Тут со срочным делом вошел Панчихин, и Евгений Степанович, удалясь с ним к столику с телефонами, выслушал негромкий доклад, во время которого Панчихин раза два строго взглянул сквозь очки на юношу. А потом, не отпуская Панчихина, заканчивал при нем разговор с молодым драматургом, прохаживаясь вдоль стульев:

— Смелей надо, смелей. Задача искусства — смело вскрывать причины. И осмыслять. Что же мы будем показывать следствия. Надо глубже копать. Но не на полштыка, а на всю штыковую лопату! Смелость — вот что в искусстве отличает художника.

И в этот момент, когда он так говорил при слушателях, он сам в это верил. Это была привычная естественность лжи, которую он уже не замечал. И вскоре по коридорам Комитета зашелестело, передавалось из уст в уста: что-то произошло «наверху». Смелей надо, смелей, глубже копать требовал сегодня Е. С., так его, по аппаратному шифру, называли в кулуарах.

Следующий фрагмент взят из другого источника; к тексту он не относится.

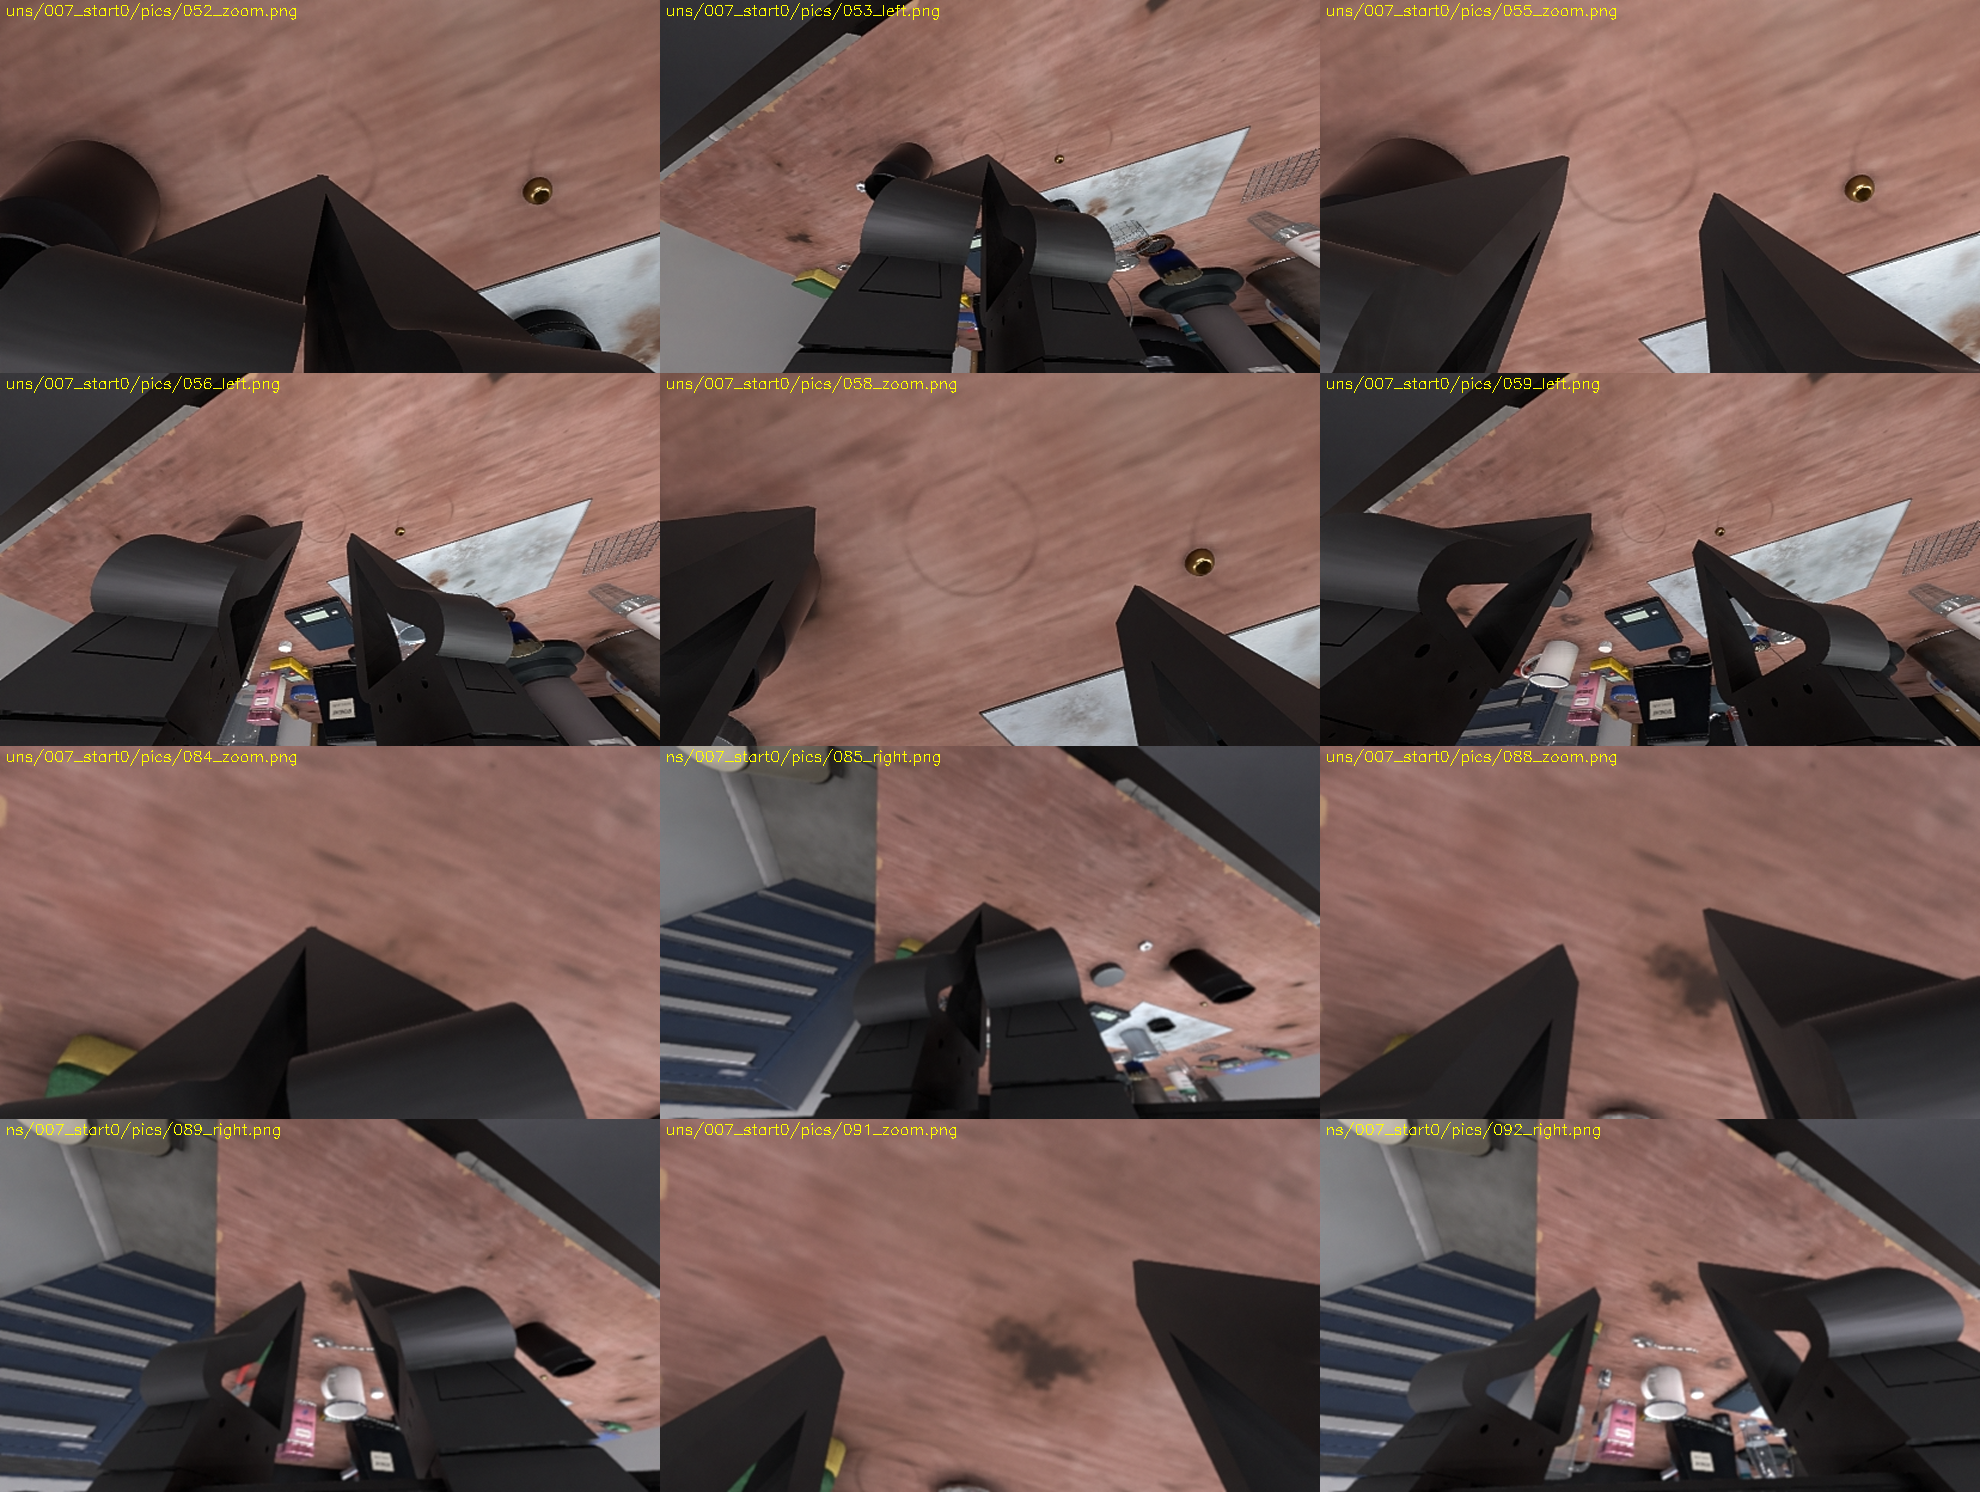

И Панчихин в этот день говорил драматургу, чья пьеса уже с год лежала без движения, поскольку автор коснулся в ней того, чего касаться не принято, говорил, как свое собственное, выношенное убеждение, которое он устал повторять:

— Ну что же мы будем копать на полштыка?.. Задача искусства не в том, чтобы регистрировать следствия. Причины смело вскрывать — вот чего нам сегодня не хватает.

И лениво перекладывал страницы.

— Мой принцип простой: мы сидим здесь и смотрим, чтобы каждый ловил одного мыша. А кто двух ловит, даем по рукам. У вас же, простите великодушно, и мышонка не наблюдается в поле зрения, не за что давать по рукам.

И пошли телефонные перезвоны, из стен Комитета вынеслось наружу, повторяли одну и ту же фразу: «Глубже, глубже надо копать…» Еще не ясно было, кем она сказана, откуда спустилась, но уже сам факт, что одна и та же фраза приходит из разных источников, повторяется разными людьми, говорил о многом. И укреплялся желанный слух: зреют важные перемены.